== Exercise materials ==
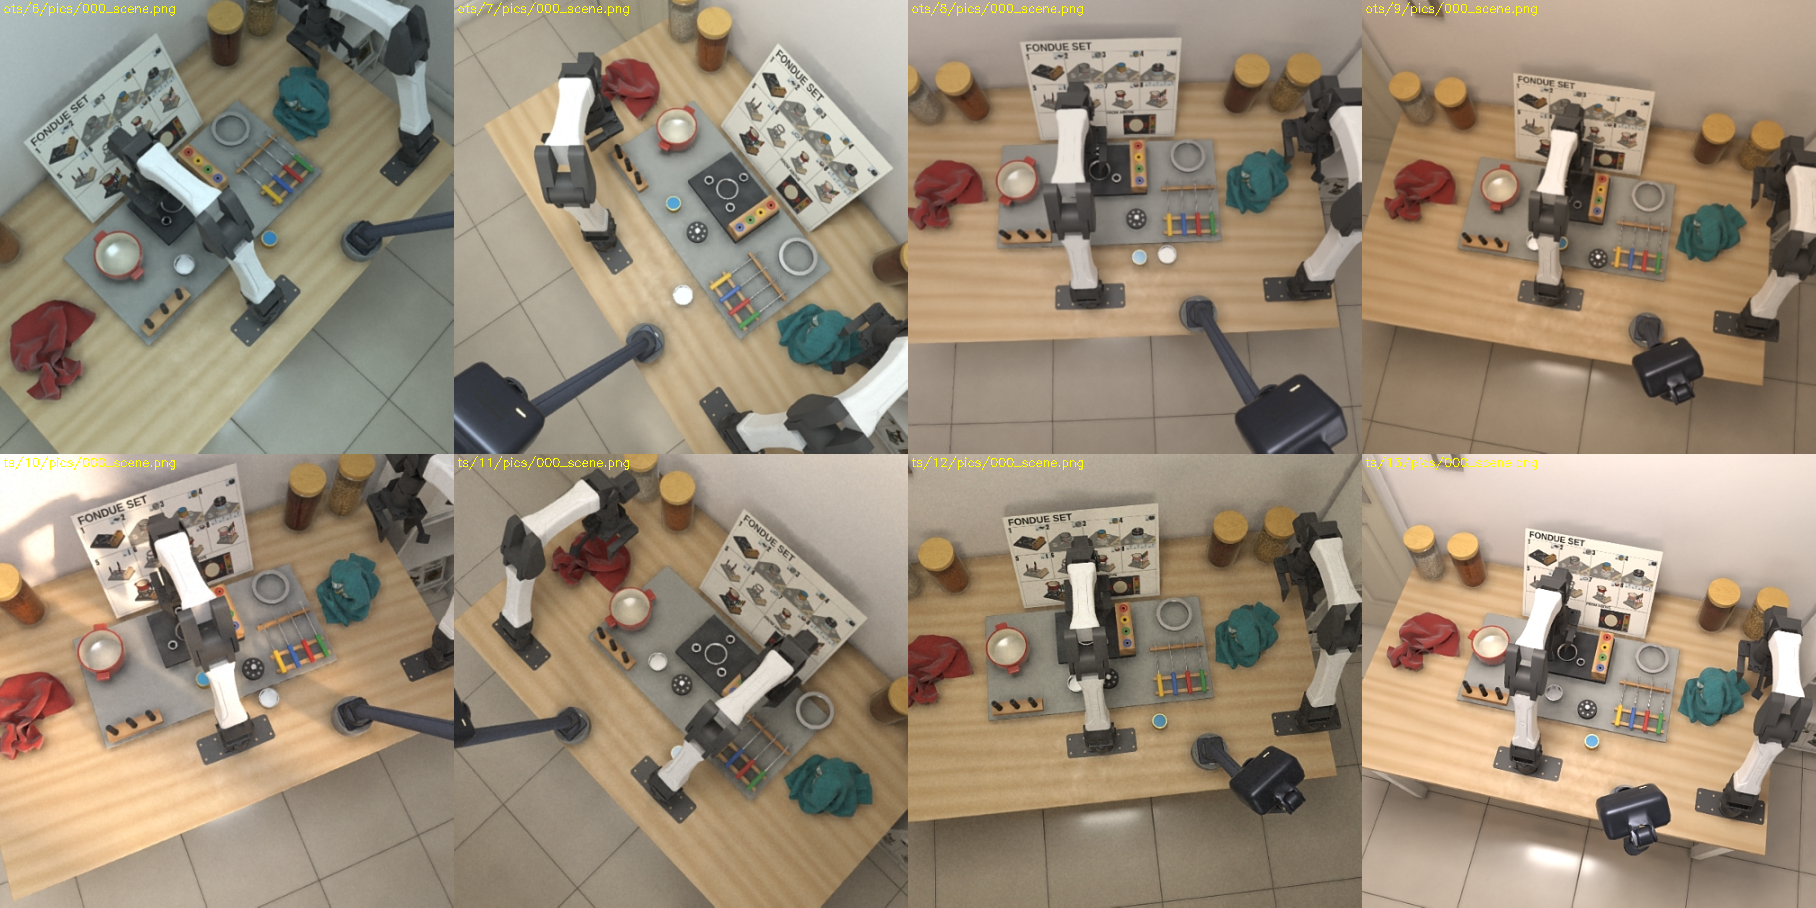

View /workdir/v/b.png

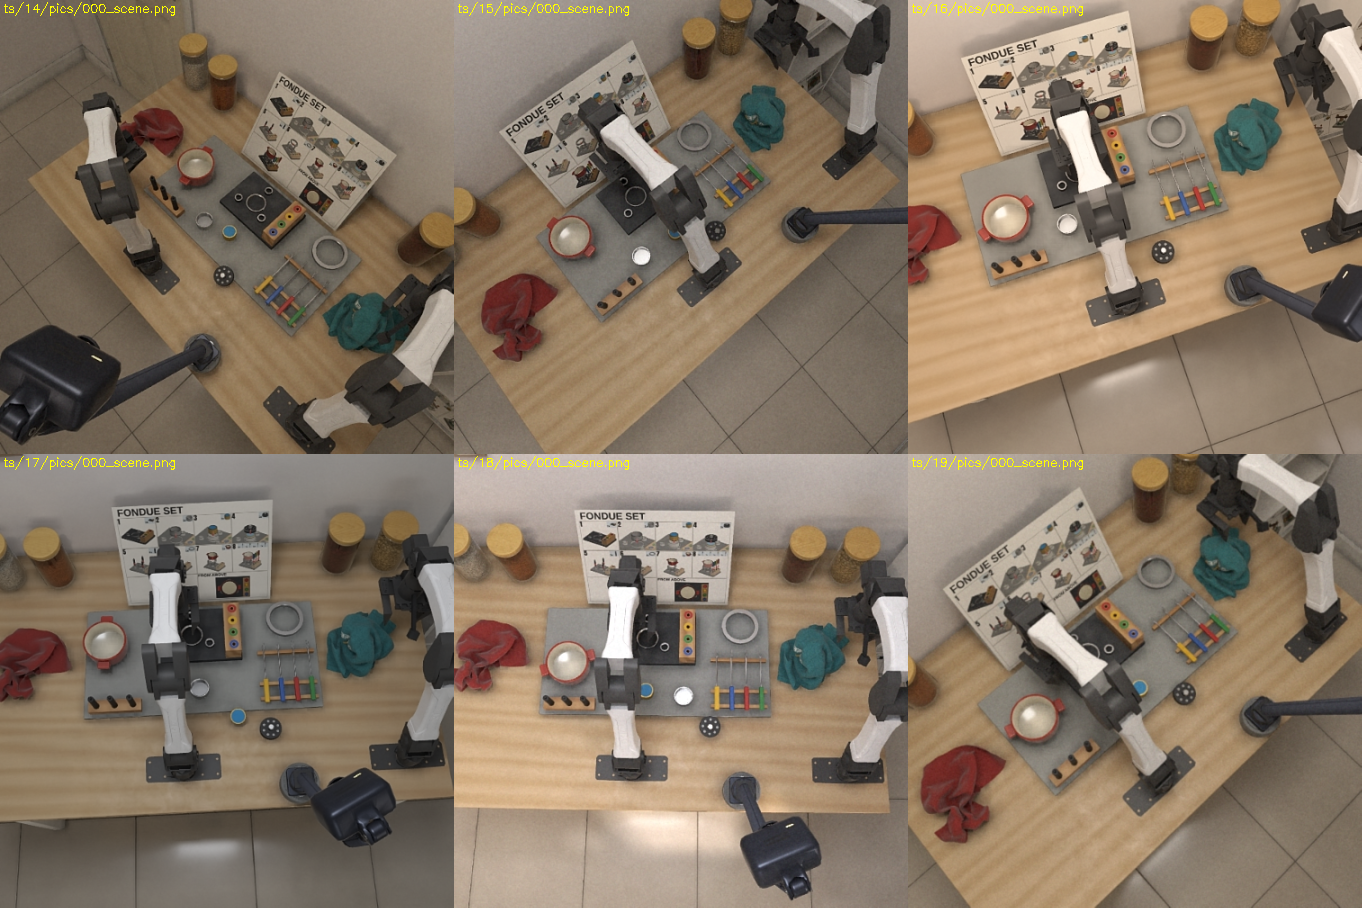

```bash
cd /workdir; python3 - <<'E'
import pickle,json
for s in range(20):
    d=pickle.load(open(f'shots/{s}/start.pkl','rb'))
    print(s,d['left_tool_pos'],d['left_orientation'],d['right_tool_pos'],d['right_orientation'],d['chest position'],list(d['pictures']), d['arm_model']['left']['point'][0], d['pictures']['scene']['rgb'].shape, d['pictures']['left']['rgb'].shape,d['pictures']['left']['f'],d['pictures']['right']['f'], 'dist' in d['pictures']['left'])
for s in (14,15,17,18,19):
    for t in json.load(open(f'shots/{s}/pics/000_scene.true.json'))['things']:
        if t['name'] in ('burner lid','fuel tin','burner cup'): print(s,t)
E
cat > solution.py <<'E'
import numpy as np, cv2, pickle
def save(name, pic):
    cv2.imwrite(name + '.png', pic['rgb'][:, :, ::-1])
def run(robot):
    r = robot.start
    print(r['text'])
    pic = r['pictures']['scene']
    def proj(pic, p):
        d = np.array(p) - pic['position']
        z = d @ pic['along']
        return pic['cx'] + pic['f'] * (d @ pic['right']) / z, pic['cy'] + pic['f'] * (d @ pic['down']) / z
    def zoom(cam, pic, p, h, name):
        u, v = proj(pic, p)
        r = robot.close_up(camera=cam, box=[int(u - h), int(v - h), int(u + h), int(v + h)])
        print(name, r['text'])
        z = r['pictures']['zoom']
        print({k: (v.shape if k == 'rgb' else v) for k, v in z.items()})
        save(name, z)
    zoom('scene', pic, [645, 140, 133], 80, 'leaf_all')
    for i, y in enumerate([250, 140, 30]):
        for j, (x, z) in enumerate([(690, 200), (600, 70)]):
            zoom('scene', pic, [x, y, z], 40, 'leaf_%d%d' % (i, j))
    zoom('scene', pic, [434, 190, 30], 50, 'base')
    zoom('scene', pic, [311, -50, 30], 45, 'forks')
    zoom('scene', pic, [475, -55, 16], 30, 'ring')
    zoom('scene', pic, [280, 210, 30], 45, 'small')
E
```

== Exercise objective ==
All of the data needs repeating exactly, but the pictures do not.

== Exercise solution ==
View /workdir/v/b.png


```bash
cd /workdir; python3 - <<'E'
import pickle,json
for s in range(20):
    d=pickle.load(open(f'shots/{s}/start.pkl','rb'))
    print(s,d['left_tool_pos'],d['left_orientation'],d['right_tool_pos'],d['right_orientation'],d['chest position'],list(d['pictures']), d['arm_model']['left']['point'][0], d['pictures']['scene']['rgb'].shape, d['pictures']['left']['rgb'].shape,d['pictures']['left']['f'],d['pictures']['right']['f'], 'dist' in d['pictures']['left'])
for s in (14,15,17,18,19):
    for t in json.load(open(f'shots/{s}/pics/000_scene.true.json'))['things']:
        if t['name'] in ('burner lid','fuel tin','burner cup'): print(s,t)
E
cat > solution.py <<'E'
import numpy as np, cv2, pickle
def save(name, pic):
    cv2.imwrite(name + '.png', pic['rgb'][:, :, ::-1])
def run(robot):
    r = robot.start
    print(r['text'])
    pic = r['pictures']['scene']
    def proj(pic, p):
        d = np.array(p) - pic['position']
        z = d @ pic['along']
        return pic['cx'] + pic['f'] * (d @ pic['right']) / z, pic['cy'] + pic['f'] * (d @ pic['down']) / z
    def zoom(cam, pic, p, h, name):
        u, v = proj(pic, p)
        r = robot.close_up(camera=cam, box=[int(u - h), int(v - h), int(u + h), int(v + h)])
        print(name, r['text'])
        z = r['pictures']['zoom']
        print({k: (v.shape if k == 'rgb' else v) for k, v in z.items()})
        save(name, z)
    zoom('scene', pic, [645, 140, 133], 80, 'leaf_all')
    for i, y in enumerate([250, 140, 30]):
        for j, (x, z) in enumerate([(690, 200), (600, 70)]):
            zoom('scene', pic, [x, y, z], 40, 'leaf_%d%d' % (i, j))
    zoom('scene', pic, [434, 190, 30], 50, 'base')
    zoom('scene', pic, [311, -50, 30], 45, 'forks')
    zoom('scene', pic, [475, -55, 16], 30, 'ring')
    zoom('scene', pic, [280, 210, 30], 45, 'small')
E
```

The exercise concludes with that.